Pessoa, uma biografia
Este ano finalista do Pulitzer, a biografia de Fernando Pessoa por Richard Zenith reconstrói, em mais de mil páginas, a vida através da obra
TEXTO JOSÉ MÁRIO SILVA
N
O fio condutor da biografia é sempre a obra, esse labirinto disperso e esquivo, construído por dezenas de identidades diferentes (entre heterónimos e semi-heterónimos), uma “espécie de Pompeia literária” que vamos entrevendo no meio dos “escombros das suas obras semiacabadas e fragmentárias”. Mais do que explicar o mistério deste homem de natureza reservada, embora expansivo e alegre quando entre amigos, nas tertúlias, Zenith procurou os sinais da sua inscrição no tempo em que lhe coube viver, não só o tempo individual (o da sua trajetória discreta, sem nunca se afastar muito de um círculo apertado: primeiro em Durban, depois em Lisboa), mas também o tempo histórico de Portugal e do Mundo, no final do séc. XIX e primeiro quartel do séc. XX.

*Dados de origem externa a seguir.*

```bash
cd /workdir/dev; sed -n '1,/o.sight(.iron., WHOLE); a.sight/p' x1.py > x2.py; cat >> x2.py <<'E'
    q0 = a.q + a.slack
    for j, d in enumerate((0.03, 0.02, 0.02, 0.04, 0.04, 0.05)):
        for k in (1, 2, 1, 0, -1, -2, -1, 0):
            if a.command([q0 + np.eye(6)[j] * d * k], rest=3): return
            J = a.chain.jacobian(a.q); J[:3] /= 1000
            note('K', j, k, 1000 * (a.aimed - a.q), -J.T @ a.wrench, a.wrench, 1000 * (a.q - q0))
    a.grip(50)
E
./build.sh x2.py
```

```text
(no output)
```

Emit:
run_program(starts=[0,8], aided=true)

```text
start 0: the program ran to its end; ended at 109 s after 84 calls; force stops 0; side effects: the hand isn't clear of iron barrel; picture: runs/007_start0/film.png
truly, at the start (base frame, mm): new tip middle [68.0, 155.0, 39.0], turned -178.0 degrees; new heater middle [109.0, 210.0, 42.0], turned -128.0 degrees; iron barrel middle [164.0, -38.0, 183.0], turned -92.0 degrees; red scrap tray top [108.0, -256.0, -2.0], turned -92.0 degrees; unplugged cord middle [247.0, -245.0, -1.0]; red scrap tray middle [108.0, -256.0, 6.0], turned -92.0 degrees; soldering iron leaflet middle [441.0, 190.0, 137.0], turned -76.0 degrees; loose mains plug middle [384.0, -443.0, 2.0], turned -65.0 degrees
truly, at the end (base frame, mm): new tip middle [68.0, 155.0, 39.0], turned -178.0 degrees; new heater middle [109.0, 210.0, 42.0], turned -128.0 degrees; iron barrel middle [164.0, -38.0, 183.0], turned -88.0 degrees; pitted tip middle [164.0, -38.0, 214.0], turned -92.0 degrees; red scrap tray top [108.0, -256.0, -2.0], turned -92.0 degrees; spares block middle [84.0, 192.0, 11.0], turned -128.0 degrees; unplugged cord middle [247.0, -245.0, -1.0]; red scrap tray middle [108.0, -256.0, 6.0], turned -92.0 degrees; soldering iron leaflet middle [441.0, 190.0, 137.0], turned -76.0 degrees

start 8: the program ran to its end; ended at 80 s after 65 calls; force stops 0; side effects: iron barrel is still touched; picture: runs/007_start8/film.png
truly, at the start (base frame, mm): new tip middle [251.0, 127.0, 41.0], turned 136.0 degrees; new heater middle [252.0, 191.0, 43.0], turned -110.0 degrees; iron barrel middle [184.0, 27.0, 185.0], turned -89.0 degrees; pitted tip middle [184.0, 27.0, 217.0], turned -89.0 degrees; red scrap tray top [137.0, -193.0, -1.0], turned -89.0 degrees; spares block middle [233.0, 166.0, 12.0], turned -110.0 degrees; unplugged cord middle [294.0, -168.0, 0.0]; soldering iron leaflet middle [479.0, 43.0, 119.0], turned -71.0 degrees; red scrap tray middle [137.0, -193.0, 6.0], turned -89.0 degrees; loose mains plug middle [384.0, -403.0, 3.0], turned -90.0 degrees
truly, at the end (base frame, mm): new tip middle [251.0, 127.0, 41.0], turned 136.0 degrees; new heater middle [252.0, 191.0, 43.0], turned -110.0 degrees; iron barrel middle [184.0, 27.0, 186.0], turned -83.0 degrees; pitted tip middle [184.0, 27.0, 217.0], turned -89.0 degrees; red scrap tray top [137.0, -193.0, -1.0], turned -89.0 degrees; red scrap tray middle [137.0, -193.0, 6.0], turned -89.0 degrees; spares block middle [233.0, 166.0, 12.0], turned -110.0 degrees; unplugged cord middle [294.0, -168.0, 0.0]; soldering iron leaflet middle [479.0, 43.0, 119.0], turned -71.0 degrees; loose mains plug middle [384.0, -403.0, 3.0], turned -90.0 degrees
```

Década a década, assistimos cronologicamente à crescente tensão entre esses dois tempos, sempre devidamente contextualizados (notando-se, aqui e ali, que o texto foi inicialmente pensado para um público não conhecedor da realidade portuguesa). Ao longo de mais de 12 anos de trabalho, Zenith encontrou um tom equilibrado, sem grandes arroubos, um estilo bastante acessível, sem abdicar do rigor que se espera de um académico. Para elucidar determinadas circunstâncias, há aproximações a versos e prosas escritas por Pessoa, seja na sua correspondência, seja em certas obras (como os poemas em língua inglesa, por exemplo, no caso da idealização homoerótica).
Mas a tentação erudita nunca se sobrepõe à fluidez do texto, assumidamente direcionado para um público não especialista. Sem surpresa, o retrato de Pessoa que emerge deste livro não é completo, nem definitivo. Há, e provavelmente haverá sempre, espaço para outras abordagens, outros ângulos, outras perspetivas. E, nem de propósito, neste final de ano acaba de ser editada outra biografia monumental de Pessoa (“O Super-Camões”, de João Pedro George, D. Quixote, quase 1000 páginas), a primeira de um autor português desde a que João Gaspar Simões escreveu em 1950, apenas 15 anos após a morte do poeta.